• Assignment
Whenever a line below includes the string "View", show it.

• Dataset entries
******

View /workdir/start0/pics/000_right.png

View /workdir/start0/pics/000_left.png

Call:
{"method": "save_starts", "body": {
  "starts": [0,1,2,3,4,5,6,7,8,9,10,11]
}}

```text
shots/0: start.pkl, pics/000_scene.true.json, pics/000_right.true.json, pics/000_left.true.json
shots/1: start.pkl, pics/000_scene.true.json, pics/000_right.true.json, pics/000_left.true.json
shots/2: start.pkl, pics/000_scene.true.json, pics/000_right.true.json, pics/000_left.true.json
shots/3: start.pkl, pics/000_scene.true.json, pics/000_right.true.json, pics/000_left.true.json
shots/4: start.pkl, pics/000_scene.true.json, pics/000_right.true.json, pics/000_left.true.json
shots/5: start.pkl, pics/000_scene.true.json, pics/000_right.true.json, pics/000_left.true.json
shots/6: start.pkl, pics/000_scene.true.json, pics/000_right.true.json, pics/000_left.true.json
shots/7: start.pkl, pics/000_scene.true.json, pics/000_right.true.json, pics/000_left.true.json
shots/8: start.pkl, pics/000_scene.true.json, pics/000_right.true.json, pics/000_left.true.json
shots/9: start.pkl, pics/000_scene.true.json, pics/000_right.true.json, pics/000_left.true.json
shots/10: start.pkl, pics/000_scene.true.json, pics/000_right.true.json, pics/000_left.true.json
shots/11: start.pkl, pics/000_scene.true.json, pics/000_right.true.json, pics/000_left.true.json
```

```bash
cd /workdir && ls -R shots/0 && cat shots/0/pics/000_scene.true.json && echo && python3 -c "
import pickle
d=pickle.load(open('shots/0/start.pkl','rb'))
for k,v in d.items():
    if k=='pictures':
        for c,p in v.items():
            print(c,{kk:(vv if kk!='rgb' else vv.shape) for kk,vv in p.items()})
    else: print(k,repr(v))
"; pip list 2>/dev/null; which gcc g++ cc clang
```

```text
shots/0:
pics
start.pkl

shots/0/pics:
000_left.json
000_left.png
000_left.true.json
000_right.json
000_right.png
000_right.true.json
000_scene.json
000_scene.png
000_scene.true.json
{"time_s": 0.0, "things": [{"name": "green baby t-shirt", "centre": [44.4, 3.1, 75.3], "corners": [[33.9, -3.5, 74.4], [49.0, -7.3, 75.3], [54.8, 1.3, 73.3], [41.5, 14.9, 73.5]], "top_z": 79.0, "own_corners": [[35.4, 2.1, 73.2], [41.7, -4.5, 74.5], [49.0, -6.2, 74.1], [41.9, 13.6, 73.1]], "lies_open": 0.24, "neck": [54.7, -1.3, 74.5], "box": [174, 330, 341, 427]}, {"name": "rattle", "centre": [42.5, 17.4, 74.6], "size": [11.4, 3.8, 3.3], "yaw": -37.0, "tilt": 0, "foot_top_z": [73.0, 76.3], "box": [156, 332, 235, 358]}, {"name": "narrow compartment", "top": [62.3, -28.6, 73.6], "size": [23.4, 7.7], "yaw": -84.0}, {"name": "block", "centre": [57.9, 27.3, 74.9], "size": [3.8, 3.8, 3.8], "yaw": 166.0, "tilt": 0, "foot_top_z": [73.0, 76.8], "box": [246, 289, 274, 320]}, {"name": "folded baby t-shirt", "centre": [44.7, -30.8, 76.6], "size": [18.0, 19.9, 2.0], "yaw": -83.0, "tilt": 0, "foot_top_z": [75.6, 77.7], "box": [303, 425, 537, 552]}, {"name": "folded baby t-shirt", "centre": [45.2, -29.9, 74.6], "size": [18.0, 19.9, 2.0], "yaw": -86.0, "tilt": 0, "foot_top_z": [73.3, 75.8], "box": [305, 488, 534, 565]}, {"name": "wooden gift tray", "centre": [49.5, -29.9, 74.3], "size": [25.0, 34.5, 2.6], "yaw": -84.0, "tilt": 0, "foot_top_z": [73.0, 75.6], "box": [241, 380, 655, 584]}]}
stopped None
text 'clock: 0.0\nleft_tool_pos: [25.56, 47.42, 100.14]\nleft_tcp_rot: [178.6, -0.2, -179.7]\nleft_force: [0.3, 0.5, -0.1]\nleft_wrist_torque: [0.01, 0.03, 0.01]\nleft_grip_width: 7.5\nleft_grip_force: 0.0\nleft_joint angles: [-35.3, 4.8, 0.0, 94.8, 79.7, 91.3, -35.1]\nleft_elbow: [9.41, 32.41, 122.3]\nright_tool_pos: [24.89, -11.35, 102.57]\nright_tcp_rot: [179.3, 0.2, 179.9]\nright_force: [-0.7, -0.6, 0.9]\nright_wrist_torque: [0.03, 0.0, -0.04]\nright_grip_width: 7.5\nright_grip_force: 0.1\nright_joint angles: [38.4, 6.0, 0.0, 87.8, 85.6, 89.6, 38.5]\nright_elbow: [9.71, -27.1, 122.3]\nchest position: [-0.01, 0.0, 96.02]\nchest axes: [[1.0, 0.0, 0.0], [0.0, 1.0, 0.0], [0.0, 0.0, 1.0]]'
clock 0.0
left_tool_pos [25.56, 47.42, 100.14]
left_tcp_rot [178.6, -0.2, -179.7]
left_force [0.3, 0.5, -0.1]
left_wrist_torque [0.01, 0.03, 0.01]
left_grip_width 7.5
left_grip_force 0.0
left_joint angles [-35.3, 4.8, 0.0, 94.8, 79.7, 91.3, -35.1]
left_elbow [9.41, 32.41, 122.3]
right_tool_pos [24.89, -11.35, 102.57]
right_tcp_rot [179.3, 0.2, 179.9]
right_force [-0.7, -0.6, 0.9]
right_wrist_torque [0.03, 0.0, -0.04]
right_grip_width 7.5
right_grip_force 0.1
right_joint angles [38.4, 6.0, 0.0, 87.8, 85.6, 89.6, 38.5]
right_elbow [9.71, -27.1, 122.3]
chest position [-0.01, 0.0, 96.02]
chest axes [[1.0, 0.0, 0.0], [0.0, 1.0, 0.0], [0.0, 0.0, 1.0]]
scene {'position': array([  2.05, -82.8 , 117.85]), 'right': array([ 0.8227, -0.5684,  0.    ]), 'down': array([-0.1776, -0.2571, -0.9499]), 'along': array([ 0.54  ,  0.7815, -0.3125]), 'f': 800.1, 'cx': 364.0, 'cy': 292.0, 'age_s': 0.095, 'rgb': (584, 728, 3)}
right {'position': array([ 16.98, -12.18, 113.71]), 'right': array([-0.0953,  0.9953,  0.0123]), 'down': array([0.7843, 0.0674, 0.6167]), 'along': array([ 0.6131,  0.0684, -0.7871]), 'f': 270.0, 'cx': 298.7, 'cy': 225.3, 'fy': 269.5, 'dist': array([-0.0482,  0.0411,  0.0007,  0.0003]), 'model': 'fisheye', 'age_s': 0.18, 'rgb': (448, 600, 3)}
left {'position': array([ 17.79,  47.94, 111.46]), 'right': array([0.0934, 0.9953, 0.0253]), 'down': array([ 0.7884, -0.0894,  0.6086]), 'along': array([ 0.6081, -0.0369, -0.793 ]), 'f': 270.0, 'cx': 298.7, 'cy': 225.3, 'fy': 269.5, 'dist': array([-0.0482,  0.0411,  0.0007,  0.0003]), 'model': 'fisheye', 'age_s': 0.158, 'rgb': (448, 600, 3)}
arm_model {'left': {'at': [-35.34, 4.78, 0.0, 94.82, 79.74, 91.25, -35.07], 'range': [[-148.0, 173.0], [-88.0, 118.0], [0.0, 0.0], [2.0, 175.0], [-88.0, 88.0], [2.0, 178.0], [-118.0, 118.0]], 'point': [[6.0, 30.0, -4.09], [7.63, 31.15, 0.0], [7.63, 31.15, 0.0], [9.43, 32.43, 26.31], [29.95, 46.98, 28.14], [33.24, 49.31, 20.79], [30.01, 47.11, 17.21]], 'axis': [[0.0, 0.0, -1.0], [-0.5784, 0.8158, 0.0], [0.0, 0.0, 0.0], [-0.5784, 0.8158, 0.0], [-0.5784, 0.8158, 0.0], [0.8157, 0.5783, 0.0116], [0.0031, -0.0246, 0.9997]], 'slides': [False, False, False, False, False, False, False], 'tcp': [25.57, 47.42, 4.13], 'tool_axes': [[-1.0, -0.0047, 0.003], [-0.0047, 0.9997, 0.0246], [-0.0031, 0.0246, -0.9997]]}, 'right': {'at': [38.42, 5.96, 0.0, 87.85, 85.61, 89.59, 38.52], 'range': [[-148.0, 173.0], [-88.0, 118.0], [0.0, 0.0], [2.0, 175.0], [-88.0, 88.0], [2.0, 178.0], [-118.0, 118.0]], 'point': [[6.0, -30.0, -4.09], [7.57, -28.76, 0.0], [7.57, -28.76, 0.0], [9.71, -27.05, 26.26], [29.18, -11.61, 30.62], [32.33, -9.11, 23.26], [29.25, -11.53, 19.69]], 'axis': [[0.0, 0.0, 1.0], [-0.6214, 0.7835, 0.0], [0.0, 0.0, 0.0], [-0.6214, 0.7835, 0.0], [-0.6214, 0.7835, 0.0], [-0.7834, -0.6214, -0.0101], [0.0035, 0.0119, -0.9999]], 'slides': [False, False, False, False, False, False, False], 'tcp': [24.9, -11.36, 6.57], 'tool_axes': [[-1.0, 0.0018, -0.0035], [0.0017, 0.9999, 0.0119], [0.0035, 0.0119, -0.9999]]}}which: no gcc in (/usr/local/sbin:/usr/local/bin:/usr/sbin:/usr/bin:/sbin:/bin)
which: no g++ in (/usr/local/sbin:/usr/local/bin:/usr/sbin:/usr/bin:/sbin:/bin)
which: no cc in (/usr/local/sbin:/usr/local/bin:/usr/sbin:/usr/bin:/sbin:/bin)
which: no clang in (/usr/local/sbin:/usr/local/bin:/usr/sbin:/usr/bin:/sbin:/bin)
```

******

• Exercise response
View /workdir/start0/pics/000_right.png
View /workdir/start0/pics/000_left.png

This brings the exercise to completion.